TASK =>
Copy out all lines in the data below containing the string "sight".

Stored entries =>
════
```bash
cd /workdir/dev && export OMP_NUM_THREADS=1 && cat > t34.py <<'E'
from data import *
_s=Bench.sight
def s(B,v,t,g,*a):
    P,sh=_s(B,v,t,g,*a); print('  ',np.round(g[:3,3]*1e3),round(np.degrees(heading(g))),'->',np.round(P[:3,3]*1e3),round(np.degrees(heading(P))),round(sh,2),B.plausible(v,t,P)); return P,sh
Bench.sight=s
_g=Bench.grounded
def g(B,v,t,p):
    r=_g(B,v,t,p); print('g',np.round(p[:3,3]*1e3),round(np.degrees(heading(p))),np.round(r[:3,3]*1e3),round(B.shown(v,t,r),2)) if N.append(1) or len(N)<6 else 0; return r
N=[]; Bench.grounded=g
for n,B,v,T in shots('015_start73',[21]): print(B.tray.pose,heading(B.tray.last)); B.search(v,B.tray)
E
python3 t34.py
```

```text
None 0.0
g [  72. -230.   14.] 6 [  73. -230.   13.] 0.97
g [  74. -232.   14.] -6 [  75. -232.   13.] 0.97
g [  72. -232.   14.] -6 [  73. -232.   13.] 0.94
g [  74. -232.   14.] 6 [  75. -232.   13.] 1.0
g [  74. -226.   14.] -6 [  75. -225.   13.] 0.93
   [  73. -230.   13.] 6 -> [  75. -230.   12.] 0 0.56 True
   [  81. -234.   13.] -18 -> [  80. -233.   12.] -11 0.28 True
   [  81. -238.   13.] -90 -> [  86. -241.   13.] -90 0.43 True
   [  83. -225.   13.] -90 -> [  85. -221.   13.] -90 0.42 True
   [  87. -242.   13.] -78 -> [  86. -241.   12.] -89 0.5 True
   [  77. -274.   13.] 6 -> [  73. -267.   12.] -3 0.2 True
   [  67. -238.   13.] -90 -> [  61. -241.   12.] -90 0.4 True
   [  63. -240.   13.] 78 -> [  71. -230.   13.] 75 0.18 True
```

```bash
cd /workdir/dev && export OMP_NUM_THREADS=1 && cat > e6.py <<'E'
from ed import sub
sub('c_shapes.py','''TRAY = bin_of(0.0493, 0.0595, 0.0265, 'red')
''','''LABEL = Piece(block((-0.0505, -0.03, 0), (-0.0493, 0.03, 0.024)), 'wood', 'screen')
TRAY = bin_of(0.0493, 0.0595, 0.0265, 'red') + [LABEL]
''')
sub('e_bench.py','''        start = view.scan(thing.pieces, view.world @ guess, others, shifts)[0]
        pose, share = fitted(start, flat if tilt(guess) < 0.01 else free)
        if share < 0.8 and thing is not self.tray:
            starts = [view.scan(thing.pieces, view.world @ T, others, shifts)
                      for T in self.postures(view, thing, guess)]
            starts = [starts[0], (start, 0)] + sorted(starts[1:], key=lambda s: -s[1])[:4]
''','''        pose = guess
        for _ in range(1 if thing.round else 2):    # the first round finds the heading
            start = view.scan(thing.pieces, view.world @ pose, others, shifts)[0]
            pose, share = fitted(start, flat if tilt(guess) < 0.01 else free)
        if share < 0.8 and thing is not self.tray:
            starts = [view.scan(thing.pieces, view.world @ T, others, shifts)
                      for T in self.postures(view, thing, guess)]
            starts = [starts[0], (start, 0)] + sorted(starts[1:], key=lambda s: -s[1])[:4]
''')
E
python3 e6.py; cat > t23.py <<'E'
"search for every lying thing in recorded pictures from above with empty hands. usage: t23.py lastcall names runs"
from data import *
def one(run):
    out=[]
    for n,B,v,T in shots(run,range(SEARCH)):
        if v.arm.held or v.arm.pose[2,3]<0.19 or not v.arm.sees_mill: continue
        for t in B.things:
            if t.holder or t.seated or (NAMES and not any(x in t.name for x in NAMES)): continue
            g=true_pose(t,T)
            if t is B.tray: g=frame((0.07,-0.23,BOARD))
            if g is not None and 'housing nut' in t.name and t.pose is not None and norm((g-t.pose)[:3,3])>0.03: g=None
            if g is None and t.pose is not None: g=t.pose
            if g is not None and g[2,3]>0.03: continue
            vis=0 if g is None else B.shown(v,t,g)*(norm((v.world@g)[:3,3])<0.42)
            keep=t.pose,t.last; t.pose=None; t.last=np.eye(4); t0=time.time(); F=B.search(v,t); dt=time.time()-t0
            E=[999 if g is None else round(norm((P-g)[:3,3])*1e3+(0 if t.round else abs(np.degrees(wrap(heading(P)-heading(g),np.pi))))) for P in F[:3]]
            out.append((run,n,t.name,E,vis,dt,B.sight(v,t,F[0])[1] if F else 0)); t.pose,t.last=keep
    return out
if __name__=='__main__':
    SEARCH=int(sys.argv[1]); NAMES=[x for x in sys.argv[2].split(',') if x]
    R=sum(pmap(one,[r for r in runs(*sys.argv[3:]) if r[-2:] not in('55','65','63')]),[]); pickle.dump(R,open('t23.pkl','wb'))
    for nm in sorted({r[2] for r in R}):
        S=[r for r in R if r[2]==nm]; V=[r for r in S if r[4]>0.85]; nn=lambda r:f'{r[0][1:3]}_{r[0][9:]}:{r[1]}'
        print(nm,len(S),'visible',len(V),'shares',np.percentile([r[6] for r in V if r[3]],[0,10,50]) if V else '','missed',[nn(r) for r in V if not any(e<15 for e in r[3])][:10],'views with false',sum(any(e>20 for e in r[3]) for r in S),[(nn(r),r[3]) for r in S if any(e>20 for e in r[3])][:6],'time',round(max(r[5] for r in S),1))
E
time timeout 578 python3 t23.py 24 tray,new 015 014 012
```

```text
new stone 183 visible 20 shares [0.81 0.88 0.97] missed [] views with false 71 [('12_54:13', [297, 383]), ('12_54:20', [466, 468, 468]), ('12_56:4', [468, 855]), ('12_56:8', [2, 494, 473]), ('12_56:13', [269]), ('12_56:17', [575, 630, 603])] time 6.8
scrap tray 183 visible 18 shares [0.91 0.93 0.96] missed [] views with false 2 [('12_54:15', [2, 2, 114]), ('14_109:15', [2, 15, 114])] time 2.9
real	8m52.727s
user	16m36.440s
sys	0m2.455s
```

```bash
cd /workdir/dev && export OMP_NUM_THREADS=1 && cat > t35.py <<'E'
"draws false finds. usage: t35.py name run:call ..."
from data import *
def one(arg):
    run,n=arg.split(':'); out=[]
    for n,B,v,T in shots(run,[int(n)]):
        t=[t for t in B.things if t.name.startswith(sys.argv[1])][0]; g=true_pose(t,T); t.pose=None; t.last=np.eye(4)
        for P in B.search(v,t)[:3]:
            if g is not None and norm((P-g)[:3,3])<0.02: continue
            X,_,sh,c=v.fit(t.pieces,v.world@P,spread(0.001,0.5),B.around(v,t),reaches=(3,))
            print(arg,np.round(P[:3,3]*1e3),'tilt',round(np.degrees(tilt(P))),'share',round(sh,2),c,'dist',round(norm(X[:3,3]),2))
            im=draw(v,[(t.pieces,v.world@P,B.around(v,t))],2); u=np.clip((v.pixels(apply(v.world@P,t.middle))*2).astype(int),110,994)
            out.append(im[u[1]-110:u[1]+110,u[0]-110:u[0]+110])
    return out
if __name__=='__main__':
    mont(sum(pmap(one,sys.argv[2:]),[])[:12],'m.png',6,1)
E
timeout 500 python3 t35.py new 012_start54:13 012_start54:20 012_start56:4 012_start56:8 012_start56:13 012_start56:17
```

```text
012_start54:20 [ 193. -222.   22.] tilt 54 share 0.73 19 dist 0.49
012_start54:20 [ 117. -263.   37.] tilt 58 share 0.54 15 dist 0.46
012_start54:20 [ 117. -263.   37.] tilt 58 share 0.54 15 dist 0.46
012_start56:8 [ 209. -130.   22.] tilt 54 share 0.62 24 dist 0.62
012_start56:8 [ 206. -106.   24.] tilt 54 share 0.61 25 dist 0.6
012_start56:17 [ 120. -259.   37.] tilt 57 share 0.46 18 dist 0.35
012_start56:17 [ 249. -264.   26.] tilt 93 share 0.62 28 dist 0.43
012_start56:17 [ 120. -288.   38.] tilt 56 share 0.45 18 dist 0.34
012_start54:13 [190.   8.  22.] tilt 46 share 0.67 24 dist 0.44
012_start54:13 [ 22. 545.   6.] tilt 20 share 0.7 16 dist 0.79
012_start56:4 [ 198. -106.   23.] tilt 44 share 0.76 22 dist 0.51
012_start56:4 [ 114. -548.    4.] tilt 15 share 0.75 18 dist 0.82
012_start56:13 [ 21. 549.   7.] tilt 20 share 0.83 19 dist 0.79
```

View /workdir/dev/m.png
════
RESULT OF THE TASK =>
_s=Bench.sight
Bench.sight=s
            out.append((run,n,t.name,E,vis,dt,B.sight(v,t,F[0])[1] if F else 0)); t.pose,t.last=keep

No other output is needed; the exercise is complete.